La crise libyenne au cœur du nouveau mandat d’Al Sissi au sein de l’Union Africaine

La crise libyenne au cœur du nouveau mandat d’Al Sissi au sein de l’Union Africaine

En Ethiopie, le 32eme Sommet de l’Union Africaine a marqué les esprits par le passage de relais entre le Président Rwandais Paul Kagamé et l’Egyptien Abdel Fattah Sissi. Ce dernier a été perçu comme un challenger de moindre envergure que son prédécesseur, très apprécié par la communauté africaine, pour avoir soufflé un vent de changement au sein de l’Union Africaine.

Le président Paul Kagamé a entrepris au cours de son mandat de larges reformes qui ont bénéficié pour la première fois d’un consensus généralpour la plupart des pays africains. Cet intégrationniste a pu influencer l’Organisation sur l’adoption de nouvelles orientations capitales.

Parmi ses orientations sur lesquelles le Rwandais a travaillé était l’accord signe en Mars 2018 par 50 des 55 pays africains pour créer une zone de libre-échange aboutissant à un marché unique avec libre circulation des marchandises et des hommes. Autre orientation qui a été bien accueillie au sein de l’Organisation est celle de la mise en place d’un Fonds pour la paix, destiné à financer les réponses aux crises securitaires sur le continent.

L’élan réformateur a aussi porté sur l’autofinancement de l’UA, un point stratégique sur lequel Paul Kagamé a fait l’objet d’une proposition de taxe de 0.2 % sur les importations.

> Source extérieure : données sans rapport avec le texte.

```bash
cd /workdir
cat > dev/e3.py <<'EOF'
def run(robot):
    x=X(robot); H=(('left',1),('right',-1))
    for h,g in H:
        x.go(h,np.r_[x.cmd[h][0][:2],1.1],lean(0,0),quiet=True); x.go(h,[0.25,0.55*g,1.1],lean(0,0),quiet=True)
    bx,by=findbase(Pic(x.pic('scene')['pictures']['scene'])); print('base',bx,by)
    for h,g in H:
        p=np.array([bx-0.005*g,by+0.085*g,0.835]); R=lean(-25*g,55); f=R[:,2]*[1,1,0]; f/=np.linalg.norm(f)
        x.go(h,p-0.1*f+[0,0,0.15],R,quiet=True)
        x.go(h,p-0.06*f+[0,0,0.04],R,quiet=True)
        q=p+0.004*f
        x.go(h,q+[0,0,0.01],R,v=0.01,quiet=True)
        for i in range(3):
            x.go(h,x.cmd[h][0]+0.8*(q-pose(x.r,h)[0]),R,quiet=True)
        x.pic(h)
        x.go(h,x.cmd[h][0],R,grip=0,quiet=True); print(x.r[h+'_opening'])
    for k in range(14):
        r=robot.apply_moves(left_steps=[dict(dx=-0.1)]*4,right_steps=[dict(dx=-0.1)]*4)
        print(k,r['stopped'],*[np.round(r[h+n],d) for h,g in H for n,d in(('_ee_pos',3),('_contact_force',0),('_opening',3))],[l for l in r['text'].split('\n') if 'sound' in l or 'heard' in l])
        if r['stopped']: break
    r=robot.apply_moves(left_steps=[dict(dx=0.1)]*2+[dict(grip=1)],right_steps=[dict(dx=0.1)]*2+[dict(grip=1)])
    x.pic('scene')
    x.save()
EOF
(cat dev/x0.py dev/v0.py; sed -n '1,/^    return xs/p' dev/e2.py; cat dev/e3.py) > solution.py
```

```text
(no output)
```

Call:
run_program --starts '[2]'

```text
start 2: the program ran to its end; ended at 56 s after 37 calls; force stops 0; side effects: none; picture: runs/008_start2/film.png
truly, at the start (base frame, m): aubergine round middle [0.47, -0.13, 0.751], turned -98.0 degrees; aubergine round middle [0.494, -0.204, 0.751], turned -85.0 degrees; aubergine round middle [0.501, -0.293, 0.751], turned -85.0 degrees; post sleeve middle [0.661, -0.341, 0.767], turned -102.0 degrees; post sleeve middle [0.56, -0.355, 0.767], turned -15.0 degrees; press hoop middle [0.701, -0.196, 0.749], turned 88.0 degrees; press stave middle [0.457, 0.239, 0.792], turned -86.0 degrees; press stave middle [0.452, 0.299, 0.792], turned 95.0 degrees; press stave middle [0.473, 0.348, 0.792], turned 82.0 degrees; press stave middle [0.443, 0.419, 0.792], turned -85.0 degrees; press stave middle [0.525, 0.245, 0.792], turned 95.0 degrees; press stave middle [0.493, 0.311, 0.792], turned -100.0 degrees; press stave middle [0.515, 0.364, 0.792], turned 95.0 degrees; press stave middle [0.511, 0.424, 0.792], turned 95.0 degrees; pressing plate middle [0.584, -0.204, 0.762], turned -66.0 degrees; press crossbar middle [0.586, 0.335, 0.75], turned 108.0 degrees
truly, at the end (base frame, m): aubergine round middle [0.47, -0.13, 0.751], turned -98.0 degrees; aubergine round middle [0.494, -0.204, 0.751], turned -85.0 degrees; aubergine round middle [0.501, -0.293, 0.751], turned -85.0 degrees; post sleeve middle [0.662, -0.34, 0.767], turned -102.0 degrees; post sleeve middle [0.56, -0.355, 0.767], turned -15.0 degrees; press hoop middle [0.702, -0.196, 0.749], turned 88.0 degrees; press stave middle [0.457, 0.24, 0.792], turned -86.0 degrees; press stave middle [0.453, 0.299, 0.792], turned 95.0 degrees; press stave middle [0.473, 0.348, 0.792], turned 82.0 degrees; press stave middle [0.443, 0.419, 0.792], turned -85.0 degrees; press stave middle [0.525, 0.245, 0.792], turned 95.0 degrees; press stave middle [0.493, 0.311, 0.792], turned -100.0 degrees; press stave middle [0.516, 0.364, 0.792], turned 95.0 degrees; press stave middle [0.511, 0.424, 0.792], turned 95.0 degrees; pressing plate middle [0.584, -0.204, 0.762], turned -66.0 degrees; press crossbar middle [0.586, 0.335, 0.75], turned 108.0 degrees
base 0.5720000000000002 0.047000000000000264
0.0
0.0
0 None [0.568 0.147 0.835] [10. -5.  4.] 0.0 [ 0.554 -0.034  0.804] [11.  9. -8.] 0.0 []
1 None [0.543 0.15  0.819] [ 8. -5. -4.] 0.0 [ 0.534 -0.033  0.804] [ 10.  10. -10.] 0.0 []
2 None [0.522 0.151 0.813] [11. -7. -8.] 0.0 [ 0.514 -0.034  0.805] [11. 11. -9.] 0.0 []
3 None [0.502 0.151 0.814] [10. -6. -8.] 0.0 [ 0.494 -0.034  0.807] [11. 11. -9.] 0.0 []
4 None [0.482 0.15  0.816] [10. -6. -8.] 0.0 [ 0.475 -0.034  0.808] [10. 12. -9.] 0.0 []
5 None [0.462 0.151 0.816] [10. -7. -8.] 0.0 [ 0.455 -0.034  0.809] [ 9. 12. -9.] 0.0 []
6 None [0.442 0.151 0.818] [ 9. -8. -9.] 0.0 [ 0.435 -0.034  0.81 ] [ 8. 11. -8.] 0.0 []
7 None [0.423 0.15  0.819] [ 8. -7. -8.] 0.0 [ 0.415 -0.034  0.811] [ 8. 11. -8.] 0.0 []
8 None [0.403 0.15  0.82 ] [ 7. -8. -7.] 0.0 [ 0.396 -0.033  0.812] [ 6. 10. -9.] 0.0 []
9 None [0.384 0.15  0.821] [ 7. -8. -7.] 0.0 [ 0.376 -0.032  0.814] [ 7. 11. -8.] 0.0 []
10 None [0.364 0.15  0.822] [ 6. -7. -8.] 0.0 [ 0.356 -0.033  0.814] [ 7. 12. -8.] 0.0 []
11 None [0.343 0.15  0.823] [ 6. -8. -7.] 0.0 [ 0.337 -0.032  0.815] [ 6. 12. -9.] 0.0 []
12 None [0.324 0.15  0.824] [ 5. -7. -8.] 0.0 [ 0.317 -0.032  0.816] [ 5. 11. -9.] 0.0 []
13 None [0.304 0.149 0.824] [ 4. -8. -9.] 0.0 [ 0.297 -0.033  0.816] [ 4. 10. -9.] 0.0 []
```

Toutes les craintes aujourd’hui s’orientent vers une tentative de la part du Président Egyptien de casser cet élan réformateur et reculer sur certaines propositions comme celles de la taxe sur les importations acceptée par nombreux pays africains.

L’autre plus grand souci est celui du dossier libyen sur lequel Moussa Faki Mahamat et de Smaïl Chergui, les deux personnalités politiques clés de la Commission de l'UA travaillent pour pousser l’Organisation à jouer le rôle d’un médiateur régional de poids au même titre que l’ONU, l’Italie ou encore l’Egypte, qui sous le règne d’Abdel Fattah Sissi est présentée comme un allié militaire de taille du Maréchal Aftar,  l’homme fort de l’Est de la Lybie contre les rebelles de Tripoli et de Misrata.

Sur cette délicate question, le Président Tunisien Beji Caïd Essebsi, s’est montré plus prudent, et a averti le président Al Sissi sur l’ingérence accrue sur le terrain libyen qui a favorisé un chaos durable et a multiplié les réseaux criminels, les milices armées et les contrebandiers de tout genre. Depuis Addis-Abeba, il a appelé plutôt à faire émerger une solution libyo-libyenne avec l’aide de l’ONU et de ne pas s’hasarder davantage dans cette équation compliquée.

Les divergences au sein de l’UA sur la Lybie semblent encore très palpables et tout porte à croire que le Président Al Sissi va impliquer l’UA dans sa quête d’influence sur le territoire libyen.